Accurate depiction of the relative importance of African characters in Tarzan

Accurate depiction of the relative importance of African characters in Tarzan

Jackson’s character, a Civil War veteran, is old enough to know many, many ex-slaves. Yet he never mentions American slavery, which should have been a prime motivation for him. And he, the most important and effective black man in the story, is not an African, but an entirely assimilated black American. Yes, Williams was actually there, and he was a black American. But wouldn’t it have been more interesting if the primary instigator of the story, the person ready to move heaven and earth (and the very reluctant Tarzan) to save the Congo was a Congolese character fighting for his home?

Ultimately, this movie brings us back to the essential problem with any story about Tarzan, and it’s the same problem we see with many other post-colonial stories such as Avatar and Dances with Wolves. The hero of any Tarzan story is always Tarzan, the white man. In this movie as in every other Tarzan story I’ve ever seen, the indigenous people of Africa serve, once again, as background characters in their own country and their own history – background to a contest between two white men for the control of the Africans’ continent.

What would it take to tell the story of the Belgian Congo through the eyes of that Congolese hero? I don’t know, but it’s surely worth doing.

Postscript: While I was drafting this, the internet (or at least the Potterhead part of it) burst into flames over J.K. Rowling incorporating elements of American Indian (specifically Navajo) mythology in her History of North American Magic  (“Magical natives” is another very common element of the “noble savage” archetype). I’m adding here a link to the National Geographic article on the controversy, since it discusses the “noble savage” archetype along with several other destructive ways that Indians, Africans, and other traditional societies are portrayed in Western literature.

http://news.nationalgeographic.com/2016/03/160311-history-of-magic-in-north-america-jk-rowling-native-american-stereotypes/


Responses

  1. A very balanced critique and I am also troubled by some of the white normative blindness in the premise of the noble savage, along with some cruel historical ironies it carries with it however well intentioned.

  2. Good, concise analysis.

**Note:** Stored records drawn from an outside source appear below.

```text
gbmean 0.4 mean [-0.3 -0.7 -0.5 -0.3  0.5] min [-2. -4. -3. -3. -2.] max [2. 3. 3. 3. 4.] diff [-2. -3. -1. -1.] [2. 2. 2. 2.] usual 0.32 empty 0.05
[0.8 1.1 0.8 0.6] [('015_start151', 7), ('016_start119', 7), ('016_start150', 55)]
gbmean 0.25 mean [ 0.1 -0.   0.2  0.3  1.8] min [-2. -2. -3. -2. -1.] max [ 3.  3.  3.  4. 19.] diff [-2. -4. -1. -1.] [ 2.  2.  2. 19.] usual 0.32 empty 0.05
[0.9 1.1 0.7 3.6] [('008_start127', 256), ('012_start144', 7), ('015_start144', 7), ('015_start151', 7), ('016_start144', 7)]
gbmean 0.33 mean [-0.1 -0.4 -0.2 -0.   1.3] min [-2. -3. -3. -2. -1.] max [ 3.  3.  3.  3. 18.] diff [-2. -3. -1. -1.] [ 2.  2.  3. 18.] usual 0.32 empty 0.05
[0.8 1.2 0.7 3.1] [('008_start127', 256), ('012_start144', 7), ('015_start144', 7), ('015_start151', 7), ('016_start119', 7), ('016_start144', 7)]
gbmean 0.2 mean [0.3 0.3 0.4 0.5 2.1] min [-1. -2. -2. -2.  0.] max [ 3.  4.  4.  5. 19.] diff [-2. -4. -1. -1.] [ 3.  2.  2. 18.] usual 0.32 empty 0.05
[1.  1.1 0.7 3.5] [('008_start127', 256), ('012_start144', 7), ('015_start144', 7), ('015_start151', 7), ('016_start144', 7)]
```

As someone who took multiple African history classes in college I was happy to see a mainstream Hollywood film tackle this era, though I had the same reservations as you. Most likely they omitted the worst aspects of the Congo “Free” State because they wanted a family friendly PG-13 rating. Massacres, rapes, torture and amputations as punishment would guarantee an R, which would be problematic for an iconic character who’s most recent film was made by Disney.

  3. Thanks for commenting, DJ. I’m sorry I didn’t see this sooner, but I’ve had a very busy spring!(Now that you’ve had a comment is approved, you are released from the approvals queue, so if you comment again, it will post immediately)
    Yes, I’m sure you are right that showing more atrocities would have trashed their PG rating. I still wish they had found a way to at least indicate the scale of the atrocities: maybe just a mention of numbers of massacred/enslaved villages, how many died building those railroads, a quick glimpse of a few torture survivors.
    Ah, well. At least its an improvement over how past incarnations of Tarzan portrayed Africans.